Amazing how those exact 5 words in that exact 5-second moment destroyed the rest of the 85, 395 seconds that were left over in the day. The fact that it was so stupid and yet affected me so greatly only added wind to the dust I had become. I decided taking a nap was my best plan of action. I had a gnawing headache and an all over achy exhaustion. I walked into our living where my mom was watching TV Judge Judy was on as I put my head on the arm of the couch and closed my eyes. I bet Judge Judy never had any problems like I am right now. When I woke up it was 8pm. The only reason I even woke up was because my mom had shook me.
“You’re not gonna sleep at all tonight if you keep sleeping. Come on and eat dinner with us.” The repercussions of a nap were the exact reason why I hated taking them. I was groggy and annoyed by anything that made noise. My sister’s boyfriend was also eating over and it really didn’t bother me the much. Chris was a nice guy and my parents did in fact like him. What drove my parents to strait jackets was the way Leona acted around him. She either bossed him around and yelled at him like a poorly housetrained pet or she was apologetic for the way she had been yelling at him and moped around the house.

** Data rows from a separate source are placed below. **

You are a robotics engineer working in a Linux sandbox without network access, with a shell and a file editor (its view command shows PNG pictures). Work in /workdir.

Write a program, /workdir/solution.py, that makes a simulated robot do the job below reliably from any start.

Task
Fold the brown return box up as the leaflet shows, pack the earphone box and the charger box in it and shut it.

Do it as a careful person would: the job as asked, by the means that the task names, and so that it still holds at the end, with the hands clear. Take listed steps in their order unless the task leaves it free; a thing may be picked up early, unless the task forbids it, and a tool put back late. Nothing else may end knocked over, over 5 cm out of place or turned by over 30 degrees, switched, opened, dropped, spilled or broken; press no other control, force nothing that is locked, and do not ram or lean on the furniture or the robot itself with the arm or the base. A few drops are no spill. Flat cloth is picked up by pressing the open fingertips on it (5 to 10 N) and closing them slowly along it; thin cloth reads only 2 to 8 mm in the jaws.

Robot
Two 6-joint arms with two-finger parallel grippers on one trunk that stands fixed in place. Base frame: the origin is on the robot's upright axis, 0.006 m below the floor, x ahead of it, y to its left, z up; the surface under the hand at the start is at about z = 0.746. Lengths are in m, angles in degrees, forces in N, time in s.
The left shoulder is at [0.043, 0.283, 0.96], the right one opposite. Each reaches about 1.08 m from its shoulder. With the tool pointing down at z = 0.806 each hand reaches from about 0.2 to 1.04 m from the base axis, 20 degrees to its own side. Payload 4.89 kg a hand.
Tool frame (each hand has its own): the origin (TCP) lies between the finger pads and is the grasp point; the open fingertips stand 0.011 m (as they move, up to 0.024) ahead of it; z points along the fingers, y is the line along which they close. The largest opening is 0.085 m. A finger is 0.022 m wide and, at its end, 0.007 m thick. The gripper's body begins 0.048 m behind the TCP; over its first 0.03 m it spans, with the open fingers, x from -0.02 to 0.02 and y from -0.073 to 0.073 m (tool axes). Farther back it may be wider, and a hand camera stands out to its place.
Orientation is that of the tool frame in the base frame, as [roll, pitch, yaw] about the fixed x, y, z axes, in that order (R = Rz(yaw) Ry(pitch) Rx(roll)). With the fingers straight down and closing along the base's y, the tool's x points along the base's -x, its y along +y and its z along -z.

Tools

I told my mom I wasn’t really all that hungry or feeling well and that I was just going to head off to bed. Her built-in-mom nursing skills kicked in as she asked me a plethora of questions on my well being while feeling my head and cheeks. Once she was sure I was physically ok, she said goodnight and that she’d see me in the morning. A large part of me wanted so badly to just fess up to what had happened. To just say that a kid at school made me feel like crap and that she would say all the things that I wanted to hear. But I knew better than to do something so selfish. The information would do more damage to her than good to me.
I went into my room and put my pajama’s on. It seemed like the second I went to bed and dropped my head on the pillow, I was wide awake and felt no more fatigue at all. I contemplated washing my hair in the morning and making it curly instead of straitening it. That way it would look much shorter and they might not have a problem with it. I then had a pang of anger and shame towards myself for even caring what these people thought of me. They didn’t even have names or any previous faces in my memory. All I had was the laughing and pointing of a few boys after a comment primarily about my hair. How could something so stupid bother me so much?
As I closed my eyes and drifted off, the last thing I remember thinking was whether or not I wanted to even go to school. I had the story all set up in case I wanted to skip and say I didn’t feel well in the morning. I decided I’d wait and see until then.